Stable profits and sales of mid-to-high-end fuel vehicles: Jointly invested and domestically produced mid-to-high-end fuel vehicles in the range of US$40,000 to US$73,000, the cost has dropped significantly due to the policy dividend of the cancellation of consumption tax. Adapt to the local demand for mid-to-high-end household and commercial vehicles, with a stable audience and a high repurchase rate, it has become the core category for large-scale shipments.

Compact SUVs are suitable for the global market: Chile, Peru and other countries have complex road conditions. Compact SUVs such as Honda CR-V and Toyota RAV4 are extremely adaptable. They have fast market circulation and low inventory pressure. They are just-needed models with low risk and high turnover.

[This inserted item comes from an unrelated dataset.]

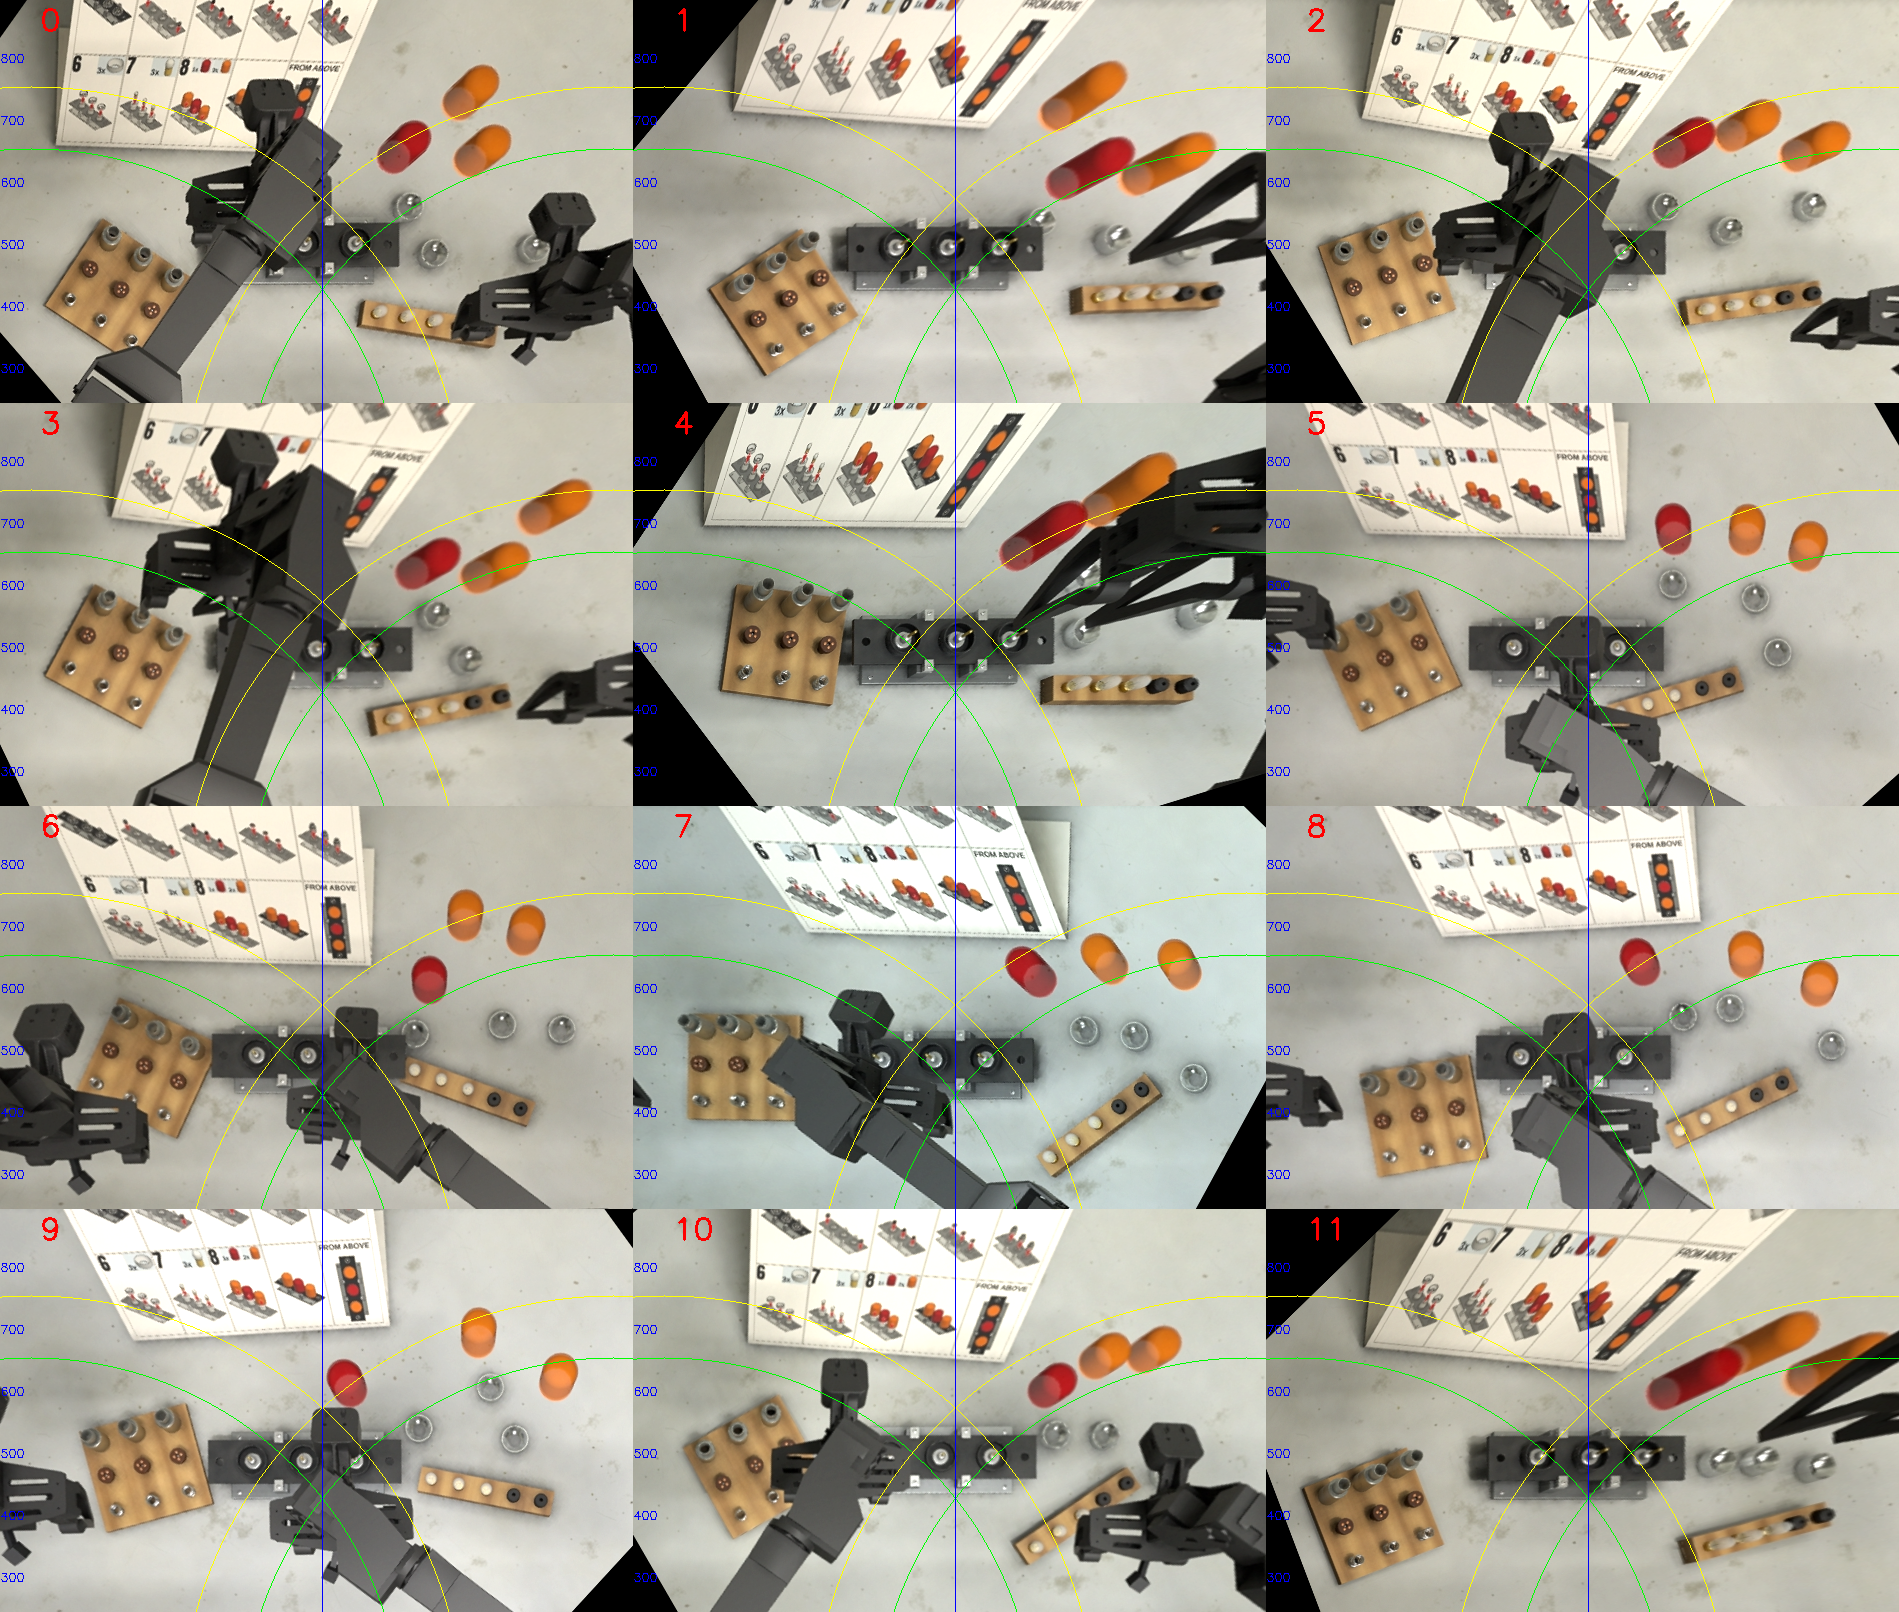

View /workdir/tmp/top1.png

04. The trend has been set for 2026, and we will seize the best layout period for going to sea

Looking at the global pattern of used cars sailing to sea, competition in the Southeast Asian market is fierce and profits continue to shrink. The European and American markets have extremely high barriers and strict access. Only the South American market is in the triple golden node of early demand explosion, peak policy dividends, and relatively loose competition.

At present, the penetration rate of used cars in China in the South American market is still low, and there is huge room for brand replacement. As policies continue to be implemented and trade links continue to improve, the next 2-3 years will be a golden growth cycle for used cars in South America to go to sea. Merchants that plan ahead of time and accurately position their cards will be the first to seize market gaps and reap the first wave of industry dividends.

written in the end

Second-hand cars go out to sea, those who follow the trend win, and those who go against the trend are tired. Infiltration in the domestic market is a foregone conclusion. Sticking to existing stocks will only fall into low-price competition. Going to overseas incremental markets is the core way out for the industry to break the situation.

The five South American countries have fully opened their policy channels, the gap in just-needed needs continues to widen, and the profit model is clear and stable. There is no need for modifications, tariff reductions, considerable profits, and controllable risks. 2026 is the best time for second-hand cars to enter South America to go out to sea. Only by grasping the general trend and seizing the opportunities can we gain a foothold in the new round of industry dividends and achieve a breakthrough.